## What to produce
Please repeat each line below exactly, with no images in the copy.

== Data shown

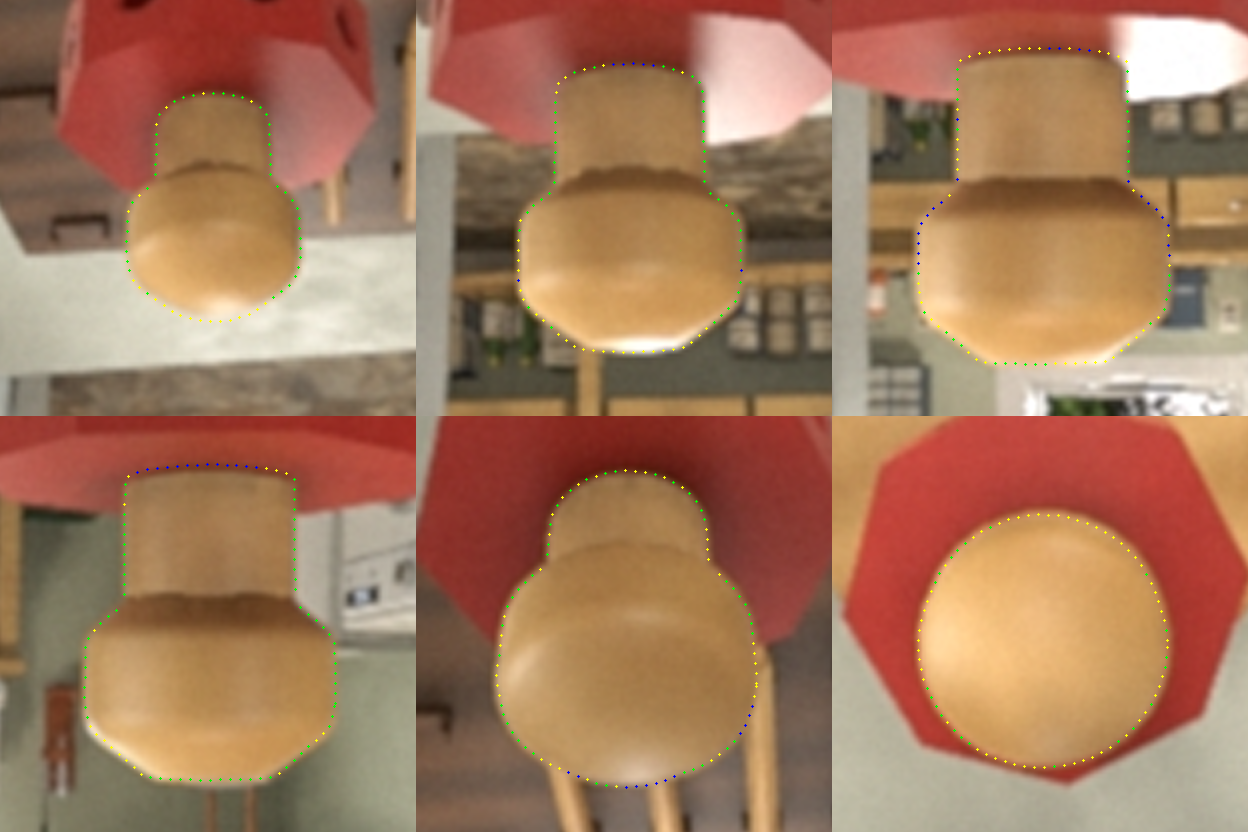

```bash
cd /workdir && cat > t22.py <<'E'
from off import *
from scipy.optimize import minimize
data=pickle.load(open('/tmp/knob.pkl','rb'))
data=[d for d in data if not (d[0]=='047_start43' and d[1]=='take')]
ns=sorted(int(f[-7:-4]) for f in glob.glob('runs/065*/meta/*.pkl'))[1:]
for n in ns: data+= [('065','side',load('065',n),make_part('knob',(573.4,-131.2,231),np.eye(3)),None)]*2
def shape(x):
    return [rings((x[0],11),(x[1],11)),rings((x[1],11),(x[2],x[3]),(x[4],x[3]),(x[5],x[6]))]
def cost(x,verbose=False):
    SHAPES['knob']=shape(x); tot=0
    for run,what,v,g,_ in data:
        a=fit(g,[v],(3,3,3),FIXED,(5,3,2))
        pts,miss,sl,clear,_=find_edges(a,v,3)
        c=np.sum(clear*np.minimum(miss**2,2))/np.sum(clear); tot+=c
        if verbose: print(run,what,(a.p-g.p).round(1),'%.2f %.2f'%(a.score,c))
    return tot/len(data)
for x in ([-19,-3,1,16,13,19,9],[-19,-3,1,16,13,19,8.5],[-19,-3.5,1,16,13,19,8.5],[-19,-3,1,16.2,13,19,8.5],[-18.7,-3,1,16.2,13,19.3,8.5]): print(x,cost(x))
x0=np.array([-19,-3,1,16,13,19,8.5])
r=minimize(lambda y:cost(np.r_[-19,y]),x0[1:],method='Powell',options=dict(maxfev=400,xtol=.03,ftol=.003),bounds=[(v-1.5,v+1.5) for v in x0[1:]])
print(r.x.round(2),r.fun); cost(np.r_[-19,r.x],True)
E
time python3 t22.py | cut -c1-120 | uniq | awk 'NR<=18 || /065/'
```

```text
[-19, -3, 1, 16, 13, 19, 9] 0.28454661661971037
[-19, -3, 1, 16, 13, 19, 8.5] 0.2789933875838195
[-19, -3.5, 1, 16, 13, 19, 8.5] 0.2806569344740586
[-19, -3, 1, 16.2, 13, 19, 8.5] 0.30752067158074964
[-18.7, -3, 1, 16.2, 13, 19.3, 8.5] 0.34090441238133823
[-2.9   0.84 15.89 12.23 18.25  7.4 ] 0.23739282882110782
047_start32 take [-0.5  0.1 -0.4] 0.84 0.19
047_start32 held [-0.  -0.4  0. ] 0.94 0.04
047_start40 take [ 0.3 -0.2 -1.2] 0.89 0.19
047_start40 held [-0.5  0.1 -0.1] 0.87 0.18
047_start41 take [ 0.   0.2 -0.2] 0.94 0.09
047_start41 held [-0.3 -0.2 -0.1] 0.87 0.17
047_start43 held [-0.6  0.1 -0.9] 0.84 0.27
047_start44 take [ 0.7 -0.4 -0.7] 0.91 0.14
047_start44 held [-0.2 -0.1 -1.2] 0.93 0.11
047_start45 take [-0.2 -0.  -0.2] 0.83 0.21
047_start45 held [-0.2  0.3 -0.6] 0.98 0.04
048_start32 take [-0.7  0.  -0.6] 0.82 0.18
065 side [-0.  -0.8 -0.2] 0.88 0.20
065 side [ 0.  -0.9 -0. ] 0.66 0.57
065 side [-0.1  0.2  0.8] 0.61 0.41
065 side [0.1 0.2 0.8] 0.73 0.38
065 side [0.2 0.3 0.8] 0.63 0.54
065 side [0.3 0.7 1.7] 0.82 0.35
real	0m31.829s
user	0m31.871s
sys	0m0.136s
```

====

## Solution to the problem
```bash
cd /workdir && cat > t22.py <<'E'
from off import *
from scipy.optimize import minimize
data=pickle.load(open('/tmp/knob.pkl','rb'))
data=[d for d in data if not (d[0]=='047_start43' and d[1]=='take')]
ns=sorted(int(f[-7:-4]) for f in glob.glob('runs/065*/meta/*.pkl'))[1:]
for n in ns: data+= [('065','side',load('065',n),make_part('knob',(573.4,-131.2,231),np.eye(3)),None)]*2
def shape(x):
    return [rings((x[0],11),(x[1],11)),rings((x[1],11),(x[2],x[3]),(x[4],x[3]),(x[5],x[6]))]
def cost(x,verbose=False):
    SHAPES['knob']=shape(x); tot=0
    for run,what,v,g,_ in data:
        a=fit(g,[v],(3,3,3),FIXED,(5,3,2))
        pts,miss,sl,clear,_=find_edges(a,v,3)
        c=np.sum(clear*np.minimum(miss**2,2))/np.sum(clear); tot+=c
        if verbose: print(run,what,(a.p-g.p).round(1),'%.2f %.2f'%(a.score,c))
    return tot/len(data)
for x in ([-19,-3,1,16,13,19,9],[-19,-3,1,16,13,19,8.5],[-19,-3.5,1,16,13,19,8.5],[-19,-3,1,16.2,13,19,8.5],[-18.7,-3,1,16.2,13,19.3,8.5]): print(x,cost(x))
x0=np.array([-19,-3,1,16,13,19,8.5])
r=minimize(lambda y:cost(np.r_[-19,y]),x0[1:],method='Powell',options=dict(maxfev=400,xtol=.03,ftol=.003),bounds=[(v-1.5,v+1.5) for v in x0[1:]])
print(r.x.round(2),r.fun); cost(np.r_[-19,r.x],True)
E
time python3 t22.py | cut -c1-120 | uniq | awk 'NR<=18 || /065/'
```

```text
[-19, -3, 1, 16, 13, 19, 9] 0.28454661661971037
[-19, -3, 1, 16, 13, 19, 8.5] 0.2789933875838195
[-19, -3.5, 1, 16, 13, 19, 8.5] 0.2806569344740586
[-19, -3, 1, 16.2, 13, 19, 8.5] 0.30752067158074964
[-18.7, -3, 1, 16.2, 13, 19.3, 8.5] 0.34090441238133823
[-2.9   0.84 15.89 12.23 18.25  7.4 ] 0.23739282882110782
047_start32 take [-0.5  0.1 -0.4] 0.84 0.19
047_start32 held [-0.  -0.4  0. ] 0.94 0.04
047_start40 take [ 0.3 -0.2 -1.2] 0.89 0.19
047_start40 held [-0.5  0.1 -0.1] 0.87 0.18
047_start41 take [ 0.   0.2 -0.2] 0.94 0.09
047_start41 held [-0.3 -0.2 -0.1] 0.87 0.17
047_start43 held [-0.6  0.1 -0.9] 0.84 0.27
047_start44 take [ 0.7 -0.4 -0.7] 0.91 0.14
047_start44 held [-0.2 -0.1 -1.2] 0.93 0.11
047_start45 take [-0.2 -0.  -0.2] 0.83 0.21
047_start45 held [-0.2  0.3 -0.6] 0.98 0.04
048_start32 take [-0.7  0.  -0.6] 0.82 0.18
065 side [-0.  -0.8 -0.2] 0.88 0.20
065 side [ 0.  -0.9 -0. ] 0.66 0.57
065 side [-0.1  0.2  0.8] 0.61 0.41
065 side [0.1 0.2 0.8] 0.73 0.38
065 side [0.2 0.3 0.8] 0.63 0.54
065 side [0.3 0.7 1.7] 0.82 0.35
real	0m31.829s
user	0m31.871s
sys	0m0.136s
```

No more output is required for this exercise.